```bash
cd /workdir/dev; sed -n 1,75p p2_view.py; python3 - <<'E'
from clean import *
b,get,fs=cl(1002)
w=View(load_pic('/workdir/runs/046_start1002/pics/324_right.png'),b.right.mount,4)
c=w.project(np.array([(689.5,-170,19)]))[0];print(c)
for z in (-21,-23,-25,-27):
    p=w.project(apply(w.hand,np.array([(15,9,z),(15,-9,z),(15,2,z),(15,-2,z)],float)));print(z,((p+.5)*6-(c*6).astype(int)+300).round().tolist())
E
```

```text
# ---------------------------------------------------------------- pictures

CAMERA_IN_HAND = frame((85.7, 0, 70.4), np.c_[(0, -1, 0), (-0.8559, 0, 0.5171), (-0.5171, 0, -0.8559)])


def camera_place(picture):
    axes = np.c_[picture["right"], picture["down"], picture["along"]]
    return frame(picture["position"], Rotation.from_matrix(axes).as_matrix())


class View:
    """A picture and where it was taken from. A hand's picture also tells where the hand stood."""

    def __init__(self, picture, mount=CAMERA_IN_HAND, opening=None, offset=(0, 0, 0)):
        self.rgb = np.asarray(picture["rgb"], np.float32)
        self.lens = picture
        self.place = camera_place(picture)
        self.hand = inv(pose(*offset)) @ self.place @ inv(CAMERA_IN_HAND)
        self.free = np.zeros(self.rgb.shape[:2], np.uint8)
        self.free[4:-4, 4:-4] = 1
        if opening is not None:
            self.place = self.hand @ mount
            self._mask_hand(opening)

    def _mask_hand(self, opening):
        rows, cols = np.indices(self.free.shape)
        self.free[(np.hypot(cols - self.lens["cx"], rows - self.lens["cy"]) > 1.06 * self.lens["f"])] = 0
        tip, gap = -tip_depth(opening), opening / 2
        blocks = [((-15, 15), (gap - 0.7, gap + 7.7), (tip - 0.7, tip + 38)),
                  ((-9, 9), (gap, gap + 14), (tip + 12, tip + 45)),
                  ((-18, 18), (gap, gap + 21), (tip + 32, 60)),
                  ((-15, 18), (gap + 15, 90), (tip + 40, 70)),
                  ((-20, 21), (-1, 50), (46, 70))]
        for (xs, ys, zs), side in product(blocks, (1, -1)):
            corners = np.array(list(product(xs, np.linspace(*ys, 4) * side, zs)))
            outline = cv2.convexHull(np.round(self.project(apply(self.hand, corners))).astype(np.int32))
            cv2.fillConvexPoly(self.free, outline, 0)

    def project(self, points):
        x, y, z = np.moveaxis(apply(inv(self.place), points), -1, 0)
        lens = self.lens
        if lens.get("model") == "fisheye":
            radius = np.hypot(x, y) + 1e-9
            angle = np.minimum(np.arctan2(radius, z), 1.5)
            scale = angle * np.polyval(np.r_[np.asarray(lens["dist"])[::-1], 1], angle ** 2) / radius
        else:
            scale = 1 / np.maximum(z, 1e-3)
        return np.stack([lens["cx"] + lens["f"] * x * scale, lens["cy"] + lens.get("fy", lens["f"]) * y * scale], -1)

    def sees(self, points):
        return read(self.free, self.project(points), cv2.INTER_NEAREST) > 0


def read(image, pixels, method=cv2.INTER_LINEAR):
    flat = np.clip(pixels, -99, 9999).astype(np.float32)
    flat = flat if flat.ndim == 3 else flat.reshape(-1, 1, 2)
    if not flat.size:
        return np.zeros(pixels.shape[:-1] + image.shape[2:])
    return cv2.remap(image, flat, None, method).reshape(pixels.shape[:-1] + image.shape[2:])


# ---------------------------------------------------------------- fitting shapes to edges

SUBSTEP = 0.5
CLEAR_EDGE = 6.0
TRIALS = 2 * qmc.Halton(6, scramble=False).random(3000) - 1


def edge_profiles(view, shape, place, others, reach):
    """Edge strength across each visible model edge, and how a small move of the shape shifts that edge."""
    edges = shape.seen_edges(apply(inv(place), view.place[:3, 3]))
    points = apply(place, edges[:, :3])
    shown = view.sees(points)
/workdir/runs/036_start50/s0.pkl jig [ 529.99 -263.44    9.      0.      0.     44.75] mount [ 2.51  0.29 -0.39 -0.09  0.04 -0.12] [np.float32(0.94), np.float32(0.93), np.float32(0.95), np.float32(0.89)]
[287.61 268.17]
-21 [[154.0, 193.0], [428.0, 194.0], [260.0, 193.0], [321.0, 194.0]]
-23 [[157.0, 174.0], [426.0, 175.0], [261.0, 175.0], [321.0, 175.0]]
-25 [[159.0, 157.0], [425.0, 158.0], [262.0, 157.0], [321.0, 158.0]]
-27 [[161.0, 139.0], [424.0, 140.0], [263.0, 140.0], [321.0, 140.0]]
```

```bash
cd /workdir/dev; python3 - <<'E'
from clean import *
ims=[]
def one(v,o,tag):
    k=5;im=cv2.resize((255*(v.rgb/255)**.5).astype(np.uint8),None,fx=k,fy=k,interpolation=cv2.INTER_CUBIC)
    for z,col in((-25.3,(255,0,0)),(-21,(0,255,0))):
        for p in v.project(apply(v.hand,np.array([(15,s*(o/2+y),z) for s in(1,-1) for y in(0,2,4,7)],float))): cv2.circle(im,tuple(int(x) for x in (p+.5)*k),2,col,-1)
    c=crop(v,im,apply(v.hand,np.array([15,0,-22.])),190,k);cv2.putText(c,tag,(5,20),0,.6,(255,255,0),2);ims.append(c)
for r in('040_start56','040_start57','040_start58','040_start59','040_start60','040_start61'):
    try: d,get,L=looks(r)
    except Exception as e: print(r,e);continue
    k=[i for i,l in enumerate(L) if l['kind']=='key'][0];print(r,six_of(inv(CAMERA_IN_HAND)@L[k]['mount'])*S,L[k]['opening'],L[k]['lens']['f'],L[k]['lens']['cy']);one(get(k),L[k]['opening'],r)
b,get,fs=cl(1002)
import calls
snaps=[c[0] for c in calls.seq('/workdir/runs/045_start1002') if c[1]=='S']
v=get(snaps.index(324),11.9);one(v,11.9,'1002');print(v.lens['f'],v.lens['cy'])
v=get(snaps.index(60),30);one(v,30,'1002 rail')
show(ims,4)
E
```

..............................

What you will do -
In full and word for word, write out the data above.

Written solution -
```bash
cd /workdir/dev; sed -n 1,75p p2_view.py; python3 - <<'E'
from clean import *
b,get,fs=cl(1002)
w=View(load_pic('/workdir/runs/046_start1002/pics/324_right.png'),b.right.mount,4)
c=w.project(np.array([(689.5,-170,19)]))[0];print(c)
for z in (-21,-23,-25,-27):
    p=w.project(apply(w.hand,np.array([(15,9,z),(15,-9,z),(15,2,z),(15,-2,z)],float)));print(z,((p+.5)*6-(c*6).astype(int)+300).round().tolist())
E
```

```text
# ---------------------------------------------------------------- pictures

CAMERA_IN_HAND = frame((85.7, 0, 70.4), np.c_[(0, -1, 0), (-0.8559, 0, 0.5171), (-0.5171, 0, -0.8559)])


def camera_place(picture):
    axes = np.c_[picture["right"], picture["down"], picture["along"]]
    return frame(picture["position"], Rotation.from_matrix(axes).as_matrix())


class View:
    """A picture and where it was taken from. A hand's picture also tells where the hand stood."""

    def __init__(self, picture, mount=CAMERA_IN_HAND, opening=None, offset=(0, 0, 0)):
        self.rgb = np.asarray(picture["rgb"], np.float32)
        self.lens = picture
        self.place = camera_place(picture)
        self.hand = inv(pose(*offset)) @ self.place @ inv(CAMERA_IN_HAND)
        self.free = np.zeros(self.rgb.shape[:2], np.uint8)
        self.free[4:-4, 4:-4] = 1
        if opening is not None:
            self.place = self.hand @ mount
            self._mask_hand(opening)

    def _mask_hand(self, opening):
        rows, cols = np.indices(self.free.shape)
        self.free[(np.hypot(cols - self.lens["cx"], rows - self.lens["cy"]) > 1.06 * self.lens["f"])] = 0
        tip, gap = -tip_depth(opening), opening / 2
        blocks = [((-15, 15), (gap - 0.7, gap + 7.7), (tip - 0.7, tip + 38)),
                  ((-9, 9), (gap, gap + 14), (tip + 12, tip + 45)),
                  ((-18, 18), (gap, gap + 21), (tip + 32, 60)),
                  ((-15, 18), (gap + 15, 90), (tip + 40, 70)),
                  ((-20, 21), (-1, 50), (46, 70))]
        for (xs, ys, zs), side in product(blocks, (1, -1)):
            corners = np.array(list(product(xs, np.linspace(*ys, 4) * side, zs)))
            outline = cv2.convexHull(np.round(self.project(apply(self.hand, corners))).astype(np.int32))
            cv2.fillConvexPoly(self.free, outline, 0)

    def project(self, points):
        x, y, z = np.moveaxis(apply(inv(self.place), points), -1, 0)
        lens = self.lens
        if lens.get("model") == "fisheye":
            radius = np.hypot(x, y) + 1e-9
            angle = np.minimum(np.arctan2(radius, z), 1.5)
            scale = angle * np.polyval(np.r_[np.asarray(lens["dist"])[::-1], 1], angle ** 2) / radius
        else:
            scale = 1 / np.maximum(z, 1e-3)
        return np.stack([lens["cx"] + lens["f"] * x * scale, lens["cy"] + lens.get("fy", lens["f"]) * y * scale], -1)

    def sees(self, points):
        return read(self.free, self.project(points), cv2.INTER_NEAREST) > 0


def read(image, pixels, method=cv2.INTER_LINEAR):
    flat = np.clip(pixels, -99, 9999).astype(np.float32)
    flat = flat if flat.ndim == 3 else flat.reshape(-1, 1, 2)
    if not flat.size:
        return np.zeros(pixels.shape[:-1] + image.shape[2:])
    return cv2.remap(image, flat, None, method).reshape(pixels.shape[:-1] + image.shape[2:])


# ---------------------------------------------------------------- fitting shapes to edges

SUBSTEP = 0.5
CLEAR_EDGE = 6.0
TRIALS = 2 * qmc.Halton(6, scramble=False).random(3000) - 1


def edge_profiles(view, shape, place, others, reach):
    """Edge strength across each visible model edge, and how a small move of the shape shifts that edge."""
    edges = shape.seen_edges(apply(inv(place), view.place[:3, 3]))
    points = apply(place, edges[:, :3])
    shown = view.sees(points)
/workdir/runs/036_start50/s0.pkl jig [ 529.99 -263.44    9.      0.      0.     44.75] mount [ 2.51  0.29 -0.39 -0.09  0.04 -0.12] [np.float32(0.94), np.float32(0.93), np.float32(0.95), np.float32(0.89)]
[287.61 268.17]
-21 [[154.0, 193.0], [428.0, 194.0], [260.0, 193.0], [321.0, 194.0]]
-23 [[157.0, 174.0], [426.0, 175.0], [261.0, 175.0], [321.0, 175.0]]
-25 [[159.0, 157.0], [425.0, 158.0], [262.0, 157.0], [321.0, 158.0]]
-27 [[161.0, 139.0], [424.0, 140.0], [263.0, 140.0], [321.0, 140.0]]
```

```bash
cd /workdir/dev; python3 - <<'E'
from clean import *
ims=[]
def one(v,o,tag):
    k=5;im=cv2.resize((255*(v.rgb/255)**.5).astype(np.uint8),None,fx=k,fy=k,interpolation=cv2.INTER_CUBIC)
    for z,col in((-25.3,(255,0,0)),(-21,(0,255,0))):
        for p in v.project(apply(v.hand,np.array([(15,s*(o/2+y),z) for s in(1,-1) for y in(0,2,4,7)],float))): cv2.circle(im,tuple(int(x) for x in (p+.5)*k),2,col,-1)
    c=crop(v,im,apply(v.hand,np.array([15,0,-22.])),190,k);cv2.putText(c,tag,(5,20),0,.6,(255,255,0),2);ims.append(c)
for r in('040_start56','040_start57','040_start58','040_start59','040_start60','040_start61'):
    try: d,get,L=looks(r)
    except Exception as e: print(r,e);continue
    k=[i for i,l in enumerate(L) if l['kind']=='key'][0];print(r,six_of(inv(CAMERA_IN_HAND)@L[k]['mount'])*S,L[k]['opening'],L[k]['lens']['f'],L[k]['lens']['cy']);one(get(k),L[k]['opening'],r)
b,get,fs=cl(1002)
import calls
snaps=[c[0] for c in calls.seq('/workdir/runs/045_start1002') if c[1]=='S']
v=get(snaps.index(324),11.9);one(v,11.9,'1002');print(v.lens['f'],v.lens['cy'])
v=get(snaps.index(60),30);one(v,30,'1002 rail')
show(ims,4)
E
```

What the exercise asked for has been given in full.